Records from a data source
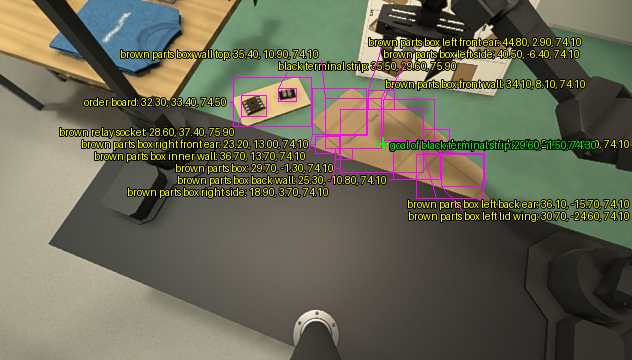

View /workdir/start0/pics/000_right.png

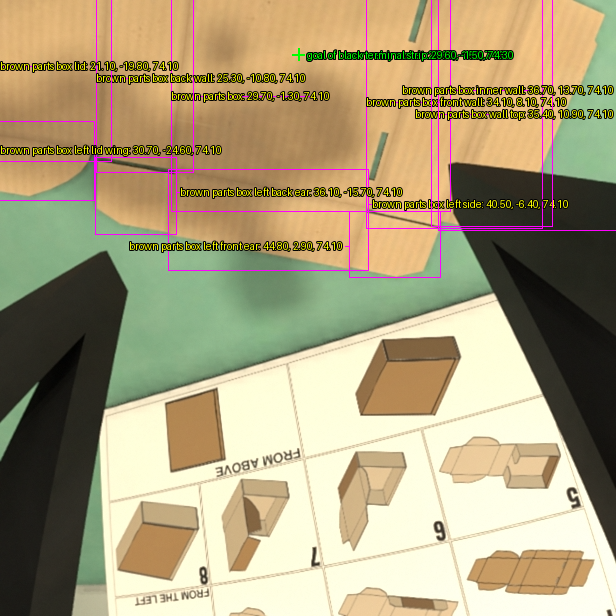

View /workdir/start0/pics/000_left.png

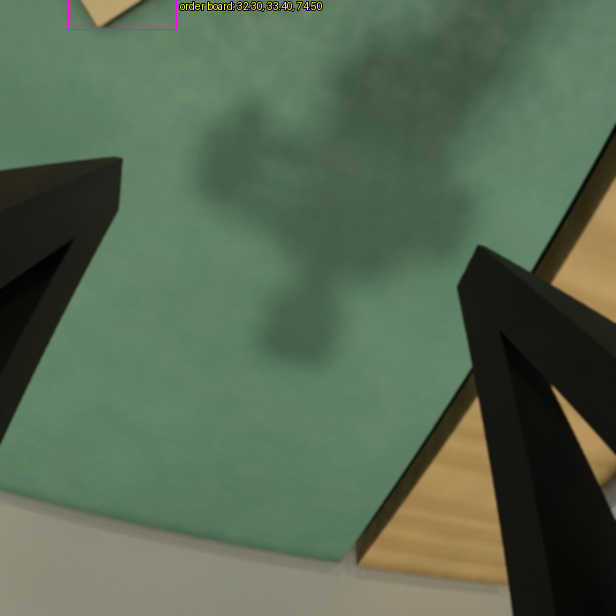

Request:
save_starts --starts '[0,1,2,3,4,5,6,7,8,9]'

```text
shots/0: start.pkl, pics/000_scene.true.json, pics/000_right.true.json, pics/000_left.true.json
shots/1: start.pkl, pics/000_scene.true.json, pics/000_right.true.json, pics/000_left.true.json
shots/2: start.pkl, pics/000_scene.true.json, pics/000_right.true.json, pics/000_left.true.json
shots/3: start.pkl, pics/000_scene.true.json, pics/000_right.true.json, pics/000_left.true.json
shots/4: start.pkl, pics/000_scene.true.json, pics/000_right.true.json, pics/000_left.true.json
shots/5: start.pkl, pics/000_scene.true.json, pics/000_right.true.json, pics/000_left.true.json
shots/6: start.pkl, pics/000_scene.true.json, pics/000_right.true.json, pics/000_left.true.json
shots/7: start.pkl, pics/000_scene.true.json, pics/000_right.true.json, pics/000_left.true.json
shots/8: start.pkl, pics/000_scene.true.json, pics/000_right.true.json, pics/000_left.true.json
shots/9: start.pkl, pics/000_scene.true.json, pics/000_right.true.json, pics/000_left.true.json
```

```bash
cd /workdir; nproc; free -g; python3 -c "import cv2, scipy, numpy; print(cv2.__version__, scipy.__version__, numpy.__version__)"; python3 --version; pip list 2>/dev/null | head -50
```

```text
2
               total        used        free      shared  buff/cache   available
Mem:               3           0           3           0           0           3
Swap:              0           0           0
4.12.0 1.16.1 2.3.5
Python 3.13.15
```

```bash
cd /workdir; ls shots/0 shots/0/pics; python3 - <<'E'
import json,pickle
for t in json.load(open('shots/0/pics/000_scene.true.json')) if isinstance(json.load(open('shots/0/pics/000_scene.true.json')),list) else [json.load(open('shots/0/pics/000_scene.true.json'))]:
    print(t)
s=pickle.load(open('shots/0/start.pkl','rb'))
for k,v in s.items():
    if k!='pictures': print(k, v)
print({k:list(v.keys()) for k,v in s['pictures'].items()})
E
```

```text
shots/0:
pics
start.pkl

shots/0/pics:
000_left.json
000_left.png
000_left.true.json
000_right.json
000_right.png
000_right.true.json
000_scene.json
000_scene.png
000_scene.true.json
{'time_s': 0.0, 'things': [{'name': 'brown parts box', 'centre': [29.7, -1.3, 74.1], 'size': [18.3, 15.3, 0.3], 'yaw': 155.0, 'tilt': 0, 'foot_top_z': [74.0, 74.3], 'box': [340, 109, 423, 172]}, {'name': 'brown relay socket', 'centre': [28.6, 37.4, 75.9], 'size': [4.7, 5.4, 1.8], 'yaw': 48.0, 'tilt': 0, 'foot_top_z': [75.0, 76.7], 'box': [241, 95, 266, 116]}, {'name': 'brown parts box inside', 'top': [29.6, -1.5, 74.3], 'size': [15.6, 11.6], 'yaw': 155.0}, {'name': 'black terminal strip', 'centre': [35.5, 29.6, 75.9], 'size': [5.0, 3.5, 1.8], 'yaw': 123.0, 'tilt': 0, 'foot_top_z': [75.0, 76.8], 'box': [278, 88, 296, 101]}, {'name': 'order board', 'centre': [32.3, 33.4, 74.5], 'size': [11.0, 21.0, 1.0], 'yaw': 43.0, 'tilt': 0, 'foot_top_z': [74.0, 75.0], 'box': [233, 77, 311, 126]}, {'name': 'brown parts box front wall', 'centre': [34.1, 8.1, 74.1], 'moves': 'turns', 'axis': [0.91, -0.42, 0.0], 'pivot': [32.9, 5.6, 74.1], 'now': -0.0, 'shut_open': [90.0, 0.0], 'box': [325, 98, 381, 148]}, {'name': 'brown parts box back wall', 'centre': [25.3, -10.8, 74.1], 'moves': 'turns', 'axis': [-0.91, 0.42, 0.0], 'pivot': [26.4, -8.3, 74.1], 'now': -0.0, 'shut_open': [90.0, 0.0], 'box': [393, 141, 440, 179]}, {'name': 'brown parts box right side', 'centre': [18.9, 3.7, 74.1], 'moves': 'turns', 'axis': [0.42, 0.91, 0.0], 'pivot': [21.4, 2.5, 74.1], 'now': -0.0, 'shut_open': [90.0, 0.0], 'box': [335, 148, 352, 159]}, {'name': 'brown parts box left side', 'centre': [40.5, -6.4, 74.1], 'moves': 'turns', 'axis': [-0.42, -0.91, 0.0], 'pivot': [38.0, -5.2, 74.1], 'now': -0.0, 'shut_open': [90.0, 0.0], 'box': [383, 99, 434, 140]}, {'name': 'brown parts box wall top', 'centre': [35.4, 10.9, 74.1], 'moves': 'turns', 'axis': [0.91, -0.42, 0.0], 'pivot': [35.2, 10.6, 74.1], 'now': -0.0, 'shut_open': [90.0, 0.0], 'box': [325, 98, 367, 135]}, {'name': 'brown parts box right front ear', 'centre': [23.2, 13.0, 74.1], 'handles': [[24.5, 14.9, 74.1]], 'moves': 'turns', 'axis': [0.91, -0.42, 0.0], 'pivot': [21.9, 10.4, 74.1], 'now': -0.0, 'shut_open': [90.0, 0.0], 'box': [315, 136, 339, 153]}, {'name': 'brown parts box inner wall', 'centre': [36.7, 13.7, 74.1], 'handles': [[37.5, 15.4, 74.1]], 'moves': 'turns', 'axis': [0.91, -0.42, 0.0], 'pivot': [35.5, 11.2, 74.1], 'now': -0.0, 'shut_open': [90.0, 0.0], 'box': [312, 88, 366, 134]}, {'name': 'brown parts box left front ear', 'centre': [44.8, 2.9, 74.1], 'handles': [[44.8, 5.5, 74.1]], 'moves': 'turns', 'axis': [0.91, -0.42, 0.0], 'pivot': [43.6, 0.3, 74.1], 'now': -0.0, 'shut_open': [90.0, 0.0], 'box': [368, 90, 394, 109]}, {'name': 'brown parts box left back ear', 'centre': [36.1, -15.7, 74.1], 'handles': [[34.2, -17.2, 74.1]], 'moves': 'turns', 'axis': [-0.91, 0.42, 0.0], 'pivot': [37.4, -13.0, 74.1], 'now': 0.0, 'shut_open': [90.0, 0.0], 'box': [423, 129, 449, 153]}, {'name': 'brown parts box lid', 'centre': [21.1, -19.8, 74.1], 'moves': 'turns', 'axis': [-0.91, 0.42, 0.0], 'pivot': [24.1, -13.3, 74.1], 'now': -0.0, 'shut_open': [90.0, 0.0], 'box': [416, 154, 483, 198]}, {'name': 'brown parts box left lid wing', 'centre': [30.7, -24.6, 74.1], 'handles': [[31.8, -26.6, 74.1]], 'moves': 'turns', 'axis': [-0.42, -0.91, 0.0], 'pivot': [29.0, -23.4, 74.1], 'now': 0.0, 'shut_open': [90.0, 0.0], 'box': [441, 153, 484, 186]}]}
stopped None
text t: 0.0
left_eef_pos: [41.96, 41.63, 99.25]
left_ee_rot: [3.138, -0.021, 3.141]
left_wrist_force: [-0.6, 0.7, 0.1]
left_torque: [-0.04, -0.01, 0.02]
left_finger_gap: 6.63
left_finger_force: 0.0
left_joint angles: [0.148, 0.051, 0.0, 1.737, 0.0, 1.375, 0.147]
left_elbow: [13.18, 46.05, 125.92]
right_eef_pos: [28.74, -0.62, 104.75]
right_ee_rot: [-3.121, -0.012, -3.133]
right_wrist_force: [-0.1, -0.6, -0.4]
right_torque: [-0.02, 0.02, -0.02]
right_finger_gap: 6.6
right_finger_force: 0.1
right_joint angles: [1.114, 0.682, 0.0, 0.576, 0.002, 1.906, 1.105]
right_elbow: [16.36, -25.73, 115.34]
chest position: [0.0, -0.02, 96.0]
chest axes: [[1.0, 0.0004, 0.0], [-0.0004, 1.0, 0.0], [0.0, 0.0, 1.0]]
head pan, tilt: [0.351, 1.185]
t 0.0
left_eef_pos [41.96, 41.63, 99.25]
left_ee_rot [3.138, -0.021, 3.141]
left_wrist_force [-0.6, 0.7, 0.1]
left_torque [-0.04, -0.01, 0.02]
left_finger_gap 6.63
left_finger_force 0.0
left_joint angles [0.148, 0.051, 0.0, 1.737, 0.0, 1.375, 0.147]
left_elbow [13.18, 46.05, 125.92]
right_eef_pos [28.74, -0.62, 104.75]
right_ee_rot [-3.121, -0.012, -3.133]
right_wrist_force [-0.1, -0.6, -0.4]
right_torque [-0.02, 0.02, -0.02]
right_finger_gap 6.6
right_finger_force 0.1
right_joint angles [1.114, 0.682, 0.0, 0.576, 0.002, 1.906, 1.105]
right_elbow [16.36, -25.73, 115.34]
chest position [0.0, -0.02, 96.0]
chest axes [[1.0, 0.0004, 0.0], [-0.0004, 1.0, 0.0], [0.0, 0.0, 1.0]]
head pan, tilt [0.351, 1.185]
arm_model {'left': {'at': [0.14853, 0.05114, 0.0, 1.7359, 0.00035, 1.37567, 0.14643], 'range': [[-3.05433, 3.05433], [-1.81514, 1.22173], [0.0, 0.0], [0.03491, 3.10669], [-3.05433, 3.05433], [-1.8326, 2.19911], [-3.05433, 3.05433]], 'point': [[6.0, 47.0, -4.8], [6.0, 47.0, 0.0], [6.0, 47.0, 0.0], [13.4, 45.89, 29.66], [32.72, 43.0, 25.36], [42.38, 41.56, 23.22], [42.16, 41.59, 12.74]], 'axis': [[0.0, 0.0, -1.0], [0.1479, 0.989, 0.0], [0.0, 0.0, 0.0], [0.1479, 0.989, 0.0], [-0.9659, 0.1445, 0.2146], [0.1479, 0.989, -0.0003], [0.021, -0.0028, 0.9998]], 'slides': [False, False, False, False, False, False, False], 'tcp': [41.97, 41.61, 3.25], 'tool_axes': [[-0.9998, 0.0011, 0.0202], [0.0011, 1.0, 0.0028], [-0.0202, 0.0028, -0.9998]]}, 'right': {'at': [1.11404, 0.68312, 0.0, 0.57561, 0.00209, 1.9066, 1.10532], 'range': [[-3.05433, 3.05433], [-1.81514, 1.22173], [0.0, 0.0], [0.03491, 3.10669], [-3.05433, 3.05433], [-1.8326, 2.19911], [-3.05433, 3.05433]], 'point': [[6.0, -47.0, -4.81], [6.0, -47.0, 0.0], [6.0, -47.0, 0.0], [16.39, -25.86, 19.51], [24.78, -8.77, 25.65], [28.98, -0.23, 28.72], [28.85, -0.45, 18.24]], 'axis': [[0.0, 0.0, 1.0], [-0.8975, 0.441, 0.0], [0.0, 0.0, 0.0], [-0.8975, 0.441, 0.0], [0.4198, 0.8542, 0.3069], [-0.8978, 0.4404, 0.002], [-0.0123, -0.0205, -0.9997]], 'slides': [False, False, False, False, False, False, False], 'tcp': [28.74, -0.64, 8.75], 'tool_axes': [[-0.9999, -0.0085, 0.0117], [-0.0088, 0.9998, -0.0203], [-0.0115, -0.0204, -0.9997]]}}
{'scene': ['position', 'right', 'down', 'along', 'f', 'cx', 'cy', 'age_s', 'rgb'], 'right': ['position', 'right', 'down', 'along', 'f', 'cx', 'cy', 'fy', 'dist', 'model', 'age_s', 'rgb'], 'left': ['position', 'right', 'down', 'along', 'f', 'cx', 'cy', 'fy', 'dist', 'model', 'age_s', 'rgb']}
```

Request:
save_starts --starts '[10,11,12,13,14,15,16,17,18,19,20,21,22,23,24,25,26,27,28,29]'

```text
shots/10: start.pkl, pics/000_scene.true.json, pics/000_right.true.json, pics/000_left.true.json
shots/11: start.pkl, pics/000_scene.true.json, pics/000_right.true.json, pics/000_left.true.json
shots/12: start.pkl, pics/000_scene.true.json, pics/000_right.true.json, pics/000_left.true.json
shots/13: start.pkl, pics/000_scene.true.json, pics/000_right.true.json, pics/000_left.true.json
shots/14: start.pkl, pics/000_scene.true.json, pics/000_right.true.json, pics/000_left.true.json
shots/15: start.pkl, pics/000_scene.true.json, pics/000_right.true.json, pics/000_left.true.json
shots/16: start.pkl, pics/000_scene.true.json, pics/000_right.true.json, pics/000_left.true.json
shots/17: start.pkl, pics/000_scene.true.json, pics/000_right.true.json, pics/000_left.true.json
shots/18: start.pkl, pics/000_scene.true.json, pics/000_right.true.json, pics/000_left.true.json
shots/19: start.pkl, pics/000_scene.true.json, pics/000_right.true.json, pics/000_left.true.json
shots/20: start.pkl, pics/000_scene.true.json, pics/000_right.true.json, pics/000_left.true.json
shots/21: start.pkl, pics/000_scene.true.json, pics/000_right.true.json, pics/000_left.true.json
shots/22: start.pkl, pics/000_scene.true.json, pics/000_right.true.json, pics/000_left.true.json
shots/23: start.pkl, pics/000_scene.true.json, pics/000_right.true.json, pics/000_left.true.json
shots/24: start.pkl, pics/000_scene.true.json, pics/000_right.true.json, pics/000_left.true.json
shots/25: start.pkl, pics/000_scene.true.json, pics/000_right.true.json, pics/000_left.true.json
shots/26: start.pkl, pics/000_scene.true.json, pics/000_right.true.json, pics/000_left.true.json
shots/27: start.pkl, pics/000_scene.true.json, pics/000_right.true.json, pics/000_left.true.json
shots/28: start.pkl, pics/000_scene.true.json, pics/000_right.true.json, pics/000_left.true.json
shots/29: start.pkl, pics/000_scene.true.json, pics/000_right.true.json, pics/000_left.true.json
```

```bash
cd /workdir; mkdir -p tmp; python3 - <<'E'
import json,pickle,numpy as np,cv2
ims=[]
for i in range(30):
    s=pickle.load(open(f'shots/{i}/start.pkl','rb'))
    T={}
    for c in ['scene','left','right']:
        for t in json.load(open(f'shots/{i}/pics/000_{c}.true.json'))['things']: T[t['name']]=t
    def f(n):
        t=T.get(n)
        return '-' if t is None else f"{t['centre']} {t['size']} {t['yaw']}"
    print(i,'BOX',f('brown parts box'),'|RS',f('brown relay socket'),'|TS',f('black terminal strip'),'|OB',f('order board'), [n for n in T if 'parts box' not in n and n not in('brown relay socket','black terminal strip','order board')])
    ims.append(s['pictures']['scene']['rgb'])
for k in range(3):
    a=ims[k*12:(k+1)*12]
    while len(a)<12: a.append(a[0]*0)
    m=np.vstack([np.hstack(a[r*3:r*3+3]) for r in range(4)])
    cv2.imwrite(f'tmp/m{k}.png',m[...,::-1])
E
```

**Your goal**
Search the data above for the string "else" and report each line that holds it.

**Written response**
for t in json.load(open('shots/0/pics/000_scene.true.json')) if isinstance(json.load(open('shots/0/pics/000_scene.true.json')),list) else [json.load(open('shots/0/pics/000_scene.true.json'))]:
        return '-' if t is None else f"{t['centre']} {t['size']} {t['yaw']}"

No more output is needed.